L’Amérique latine est le continent du « réalisme magique », là où la frontière entre l’imaginaire et la réalité s’estompe. Le rationalisme cartésien n’y a guère de place : trop rationnel, rigoureux, austère, prévisible. La déraison latino-américaine laisse un parfum baroque, inattendu, surprenant, excessif, parfois festif. Là-bas, tout est possible, même les pires atrocités et transgressions. En particulier au Venezuela, l’Eldorado pétrolier. L’or noir y a permis la démesure et l’insouciance. La musique et l’humour sauvaient de tout. Mais depuis quelques années le silence règne. Un silence de peur, d’abattement, de vide. L’Etat a perdu la raison. L’Etat est devenu sadique. Au nom du peuple, l’Etat a tourné le dos à son peuple.
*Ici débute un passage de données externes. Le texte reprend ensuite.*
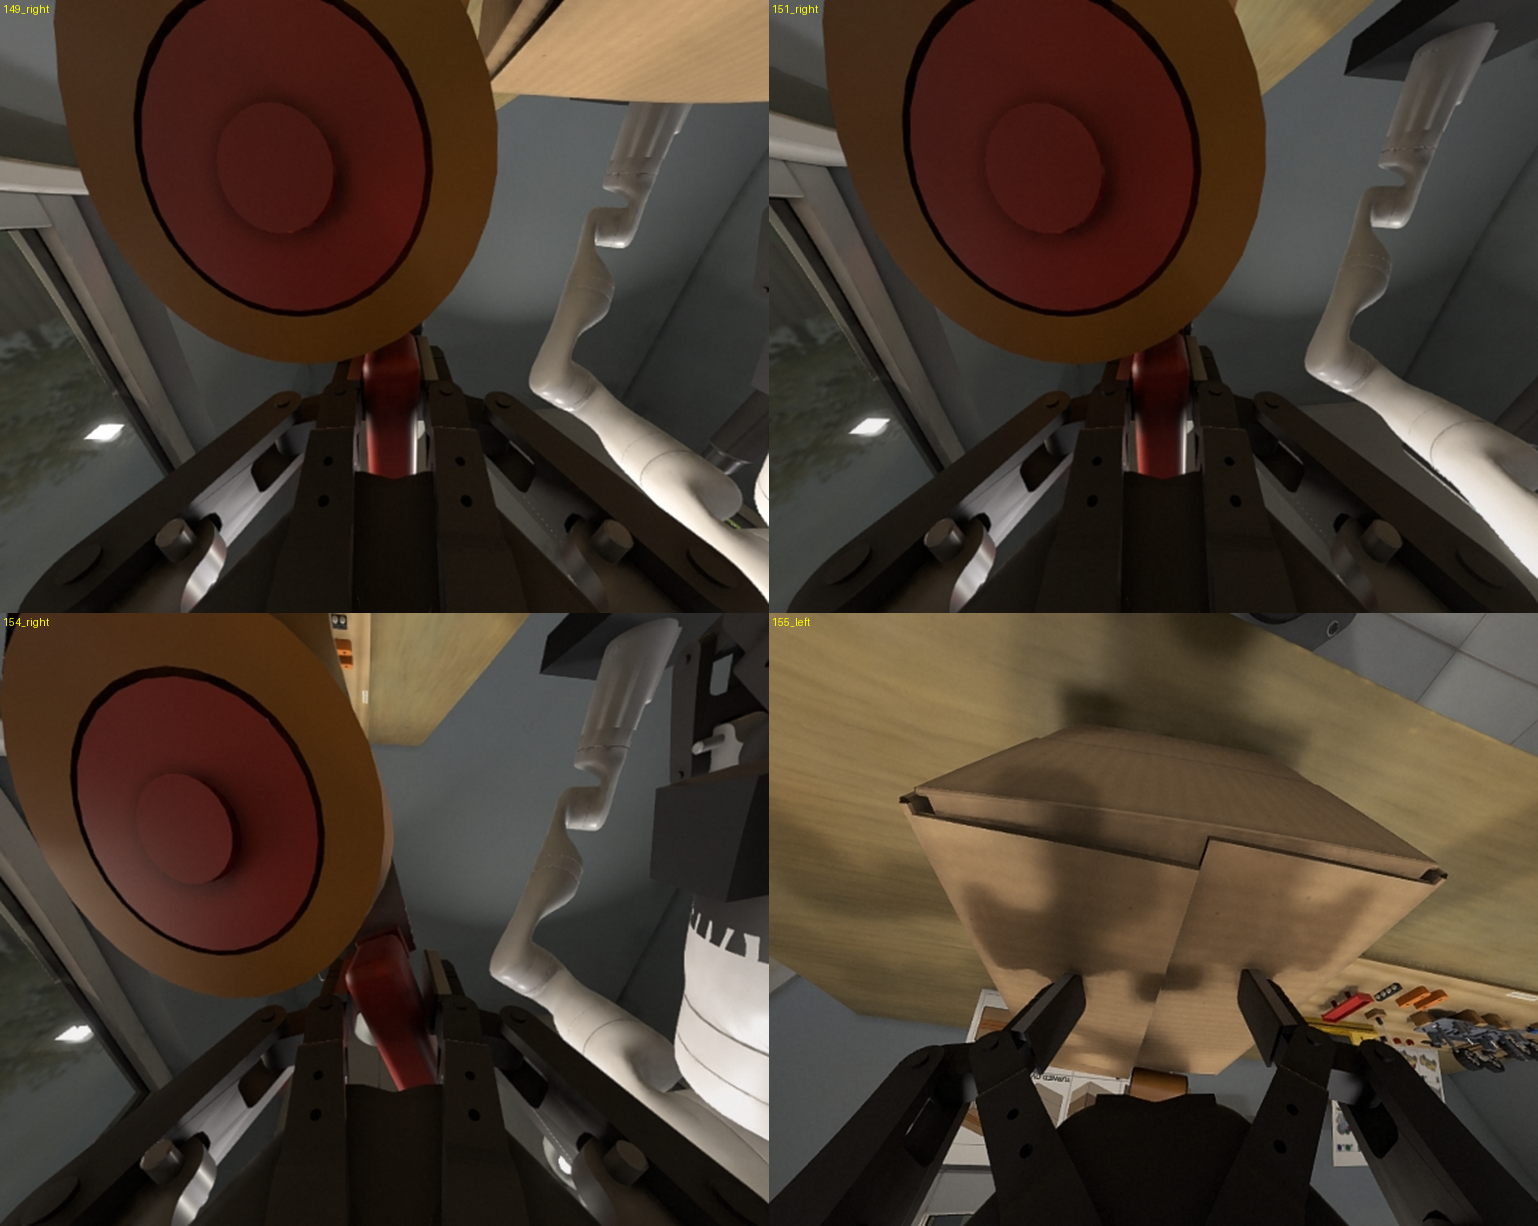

Autrefois, une raison d’Etat avait permis en 1958 l’émergence d’une démocratie au détriment d’une dictature militaire, la nationalisation du pétrole en 1976, le développement d’infrastructures et de services sociaux. Mais face au ralentissement économique, l’Etat s’est vu débordé, attaqué, affaibli, puis déstabilisé par deux tentatives de coups d’Etat en 1992. Un bipartisme clientéliste n’était plus à la hauteur des défis. Une démocratie fatiguée, après 40 ans d’exercice sans jamais se renouveler et se remettre en question, a laissé place au populisme incarné par un militaire putschiste folklorique, Hugo Chavez. L’abstentionnisme et les divisions politiciennes ont permis son arrivée au pouvoir. Les vénézuéliens étaient en quête de renouveau. Et la « pensée magique » a fait le reste. Ils ont cru la démocratie ancrée. Ils ne l’ont pas choyé ni protégé. Les intérêts particuliers ont primé sur l’intérêt général. Aujourd’hui, le pays est hors service : plus d’eau, plus d’électricité, plus de médicament, plus de nourriture, plus de liberté…il ne reste que la corruption et la violence. Quand la raison disparaît, la barbarie s’installe. Il n’y a plus de citoyens mais des traitres ou des partisans. Le soi-disant « socialisme du 21ème siècle » a laissé prospérer le règne de mafias locales et étrangères s’adonnant au trafic de drogue ou d’or. Au détriment d’une population laissée pour compte. Une population qui doit survivre par ses propres moyens. Une population dont 20% a pris les routes de l’exil car il n’y a plus d’avenir. Qu’est-ce qu’une nation ? « Un rêve d’avenir partagé » répond Renan. Au Venezuela, plus rien ne fait nation. La déraison a gagné.